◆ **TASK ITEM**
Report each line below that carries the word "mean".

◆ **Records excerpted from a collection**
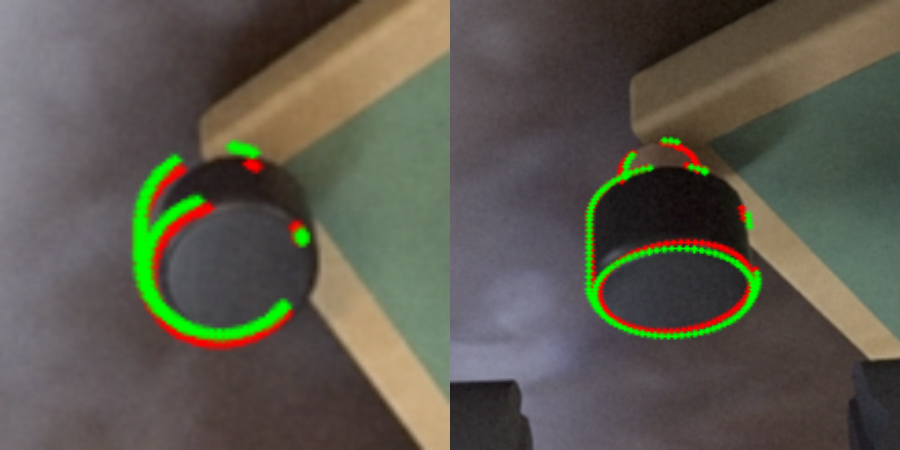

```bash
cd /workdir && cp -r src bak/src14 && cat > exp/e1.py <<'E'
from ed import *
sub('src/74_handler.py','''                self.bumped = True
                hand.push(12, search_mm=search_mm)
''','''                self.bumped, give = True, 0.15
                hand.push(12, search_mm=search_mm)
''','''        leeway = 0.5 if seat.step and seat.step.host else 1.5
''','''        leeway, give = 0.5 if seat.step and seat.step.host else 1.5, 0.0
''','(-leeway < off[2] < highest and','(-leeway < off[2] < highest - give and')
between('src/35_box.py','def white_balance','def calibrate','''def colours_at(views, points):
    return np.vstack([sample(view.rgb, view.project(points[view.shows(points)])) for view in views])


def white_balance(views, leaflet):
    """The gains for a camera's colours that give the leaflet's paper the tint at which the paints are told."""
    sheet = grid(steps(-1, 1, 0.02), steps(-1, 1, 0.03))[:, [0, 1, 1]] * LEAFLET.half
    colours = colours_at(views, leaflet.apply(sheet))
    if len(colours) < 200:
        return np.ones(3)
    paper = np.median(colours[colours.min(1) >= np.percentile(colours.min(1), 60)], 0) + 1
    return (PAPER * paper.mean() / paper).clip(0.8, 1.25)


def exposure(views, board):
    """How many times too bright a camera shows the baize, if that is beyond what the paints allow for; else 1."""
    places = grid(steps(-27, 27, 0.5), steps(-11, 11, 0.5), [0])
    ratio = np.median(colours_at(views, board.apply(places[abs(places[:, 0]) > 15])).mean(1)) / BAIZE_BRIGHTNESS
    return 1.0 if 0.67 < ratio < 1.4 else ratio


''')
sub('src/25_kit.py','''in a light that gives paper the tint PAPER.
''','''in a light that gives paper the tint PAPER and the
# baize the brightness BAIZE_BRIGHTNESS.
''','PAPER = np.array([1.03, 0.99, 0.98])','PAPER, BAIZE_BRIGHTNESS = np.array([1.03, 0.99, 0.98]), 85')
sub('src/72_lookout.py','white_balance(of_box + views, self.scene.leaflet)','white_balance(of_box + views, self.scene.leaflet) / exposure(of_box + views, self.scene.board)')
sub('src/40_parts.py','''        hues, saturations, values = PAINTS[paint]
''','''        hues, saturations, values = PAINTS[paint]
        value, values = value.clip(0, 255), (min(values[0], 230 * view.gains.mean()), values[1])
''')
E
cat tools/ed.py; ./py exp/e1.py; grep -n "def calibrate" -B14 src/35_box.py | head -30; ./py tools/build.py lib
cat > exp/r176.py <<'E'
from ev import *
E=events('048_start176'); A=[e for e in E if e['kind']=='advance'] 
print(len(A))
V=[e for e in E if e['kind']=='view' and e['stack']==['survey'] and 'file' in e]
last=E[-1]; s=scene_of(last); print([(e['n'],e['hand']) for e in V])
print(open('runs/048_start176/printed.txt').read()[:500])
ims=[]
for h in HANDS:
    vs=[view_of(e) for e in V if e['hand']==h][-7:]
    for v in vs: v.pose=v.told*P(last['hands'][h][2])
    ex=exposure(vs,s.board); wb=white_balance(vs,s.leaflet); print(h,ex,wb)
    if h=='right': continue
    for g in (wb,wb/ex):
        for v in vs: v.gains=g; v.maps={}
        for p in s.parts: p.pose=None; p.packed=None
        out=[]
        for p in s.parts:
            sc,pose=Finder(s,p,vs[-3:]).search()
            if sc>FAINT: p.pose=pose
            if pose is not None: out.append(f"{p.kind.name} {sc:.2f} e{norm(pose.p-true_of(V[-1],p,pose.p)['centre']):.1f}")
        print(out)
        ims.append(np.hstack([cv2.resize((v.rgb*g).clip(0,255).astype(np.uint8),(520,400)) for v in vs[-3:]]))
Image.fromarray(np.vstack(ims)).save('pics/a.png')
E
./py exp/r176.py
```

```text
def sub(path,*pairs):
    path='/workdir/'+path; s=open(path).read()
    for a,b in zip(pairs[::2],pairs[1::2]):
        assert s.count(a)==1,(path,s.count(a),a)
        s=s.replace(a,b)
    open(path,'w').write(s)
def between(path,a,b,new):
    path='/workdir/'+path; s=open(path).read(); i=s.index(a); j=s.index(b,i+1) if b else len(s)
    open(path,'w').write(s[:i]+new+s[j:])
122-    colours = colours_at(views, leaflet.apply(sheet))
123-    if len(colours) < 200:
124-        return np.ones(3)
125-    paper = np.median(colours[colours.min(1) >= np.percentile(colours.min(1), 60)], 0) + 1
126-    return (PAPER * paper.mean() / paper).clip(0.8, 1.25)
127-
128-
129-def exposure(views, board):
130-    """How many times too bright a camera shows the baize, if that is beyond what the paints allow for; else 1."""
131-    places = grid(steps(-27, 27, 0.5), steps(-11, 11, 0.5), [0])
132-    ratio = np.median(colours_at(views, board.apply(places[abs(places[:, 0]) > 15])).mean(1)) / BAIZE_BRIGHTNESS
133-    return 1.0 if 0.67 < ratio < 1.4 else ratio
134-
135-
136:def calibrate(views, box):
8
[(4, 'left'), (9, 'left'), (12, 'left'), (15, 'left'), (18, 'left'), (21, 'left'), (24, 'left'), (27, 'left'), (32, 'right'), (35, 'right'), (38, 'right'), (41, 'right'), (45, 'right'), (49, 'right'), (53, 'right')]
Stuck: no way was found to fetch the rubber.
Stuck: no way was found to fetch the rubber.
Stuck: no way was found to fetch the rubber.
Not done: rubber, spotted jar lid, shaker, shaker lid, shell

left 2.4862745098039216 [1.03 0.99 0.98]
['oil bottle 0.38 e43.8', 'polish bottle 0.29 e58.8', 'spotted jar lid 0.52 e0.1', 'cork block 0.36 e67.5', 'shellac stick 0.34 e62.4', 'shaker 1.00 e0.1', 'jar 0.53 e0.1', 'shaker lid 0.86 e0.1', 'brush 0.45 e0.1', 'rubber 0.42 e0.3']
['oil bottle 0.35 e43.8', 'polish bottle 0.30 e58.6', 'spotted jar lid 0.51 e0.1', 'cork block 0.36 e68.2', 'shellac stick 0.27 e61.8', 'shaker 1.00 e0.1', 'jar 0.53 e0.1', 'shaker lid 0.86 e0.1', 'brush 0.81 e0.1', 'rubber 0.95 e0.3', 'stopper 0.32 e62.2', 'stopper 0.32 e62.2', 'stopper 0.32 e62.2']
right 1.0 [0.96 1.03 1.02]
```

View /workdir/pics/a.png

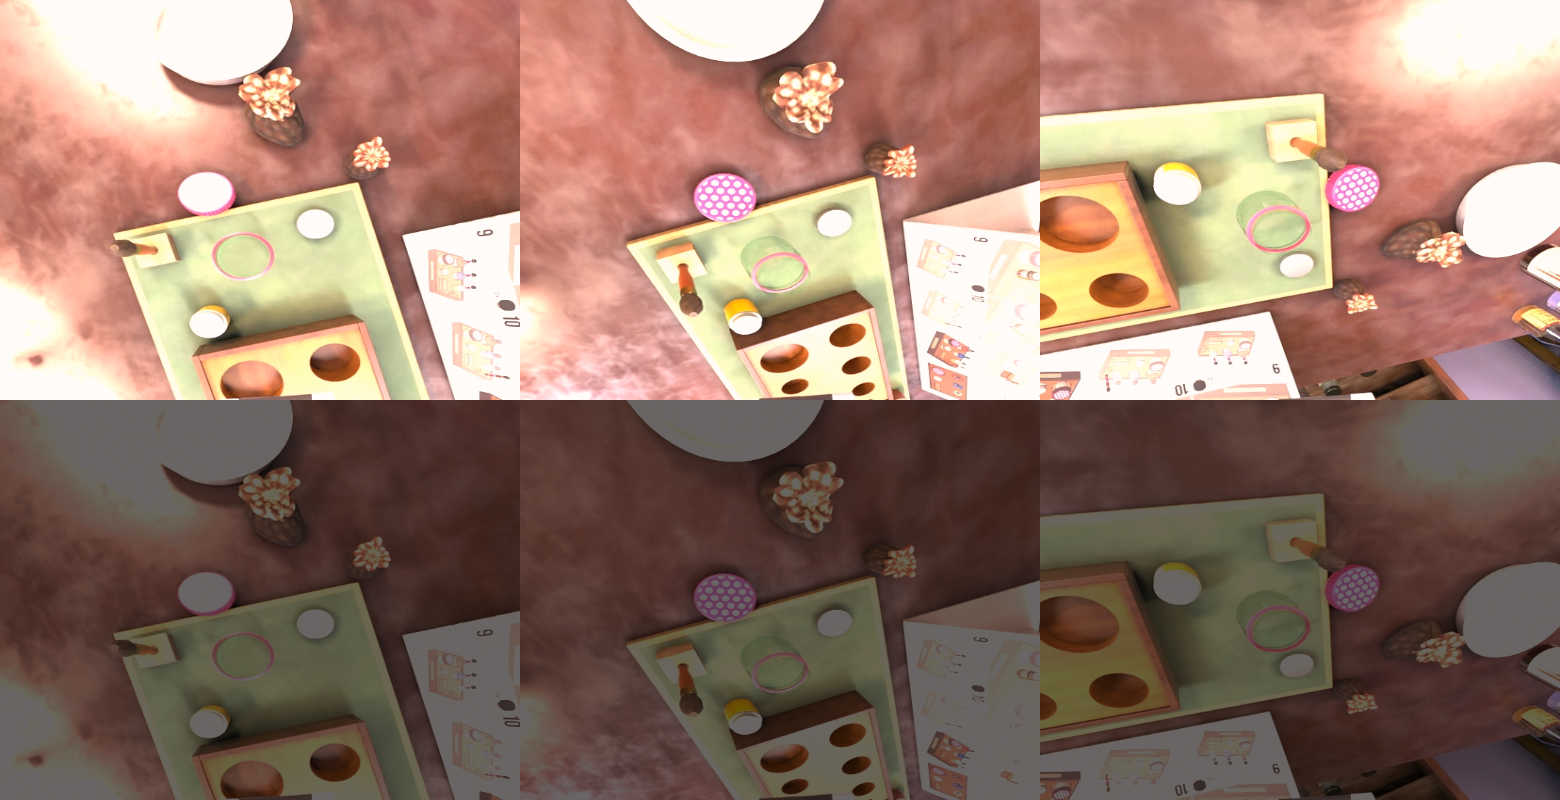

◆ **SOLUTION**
    return (PAPER * paper.mean() / paper).clip(0.8, 1.25)
    ratio = np.median(colours_at(views, board.apply(places[abs(places[:, 0]) > 15])).mean(1)) / BAIZE_BRIGHTNESS
        value, values = value.clip(0, 255), (min(values[0], 230 * view.gains.mean()), values[1])
126-    return (PAPER * paper.mean() / paper).clip(0.8, 1.25)
132-    ratio = np.median(colours_at(views, board.apply(places[abs(places[:, 0]) > 15])).mean(1)) / BAIZE_BRIGHTNESS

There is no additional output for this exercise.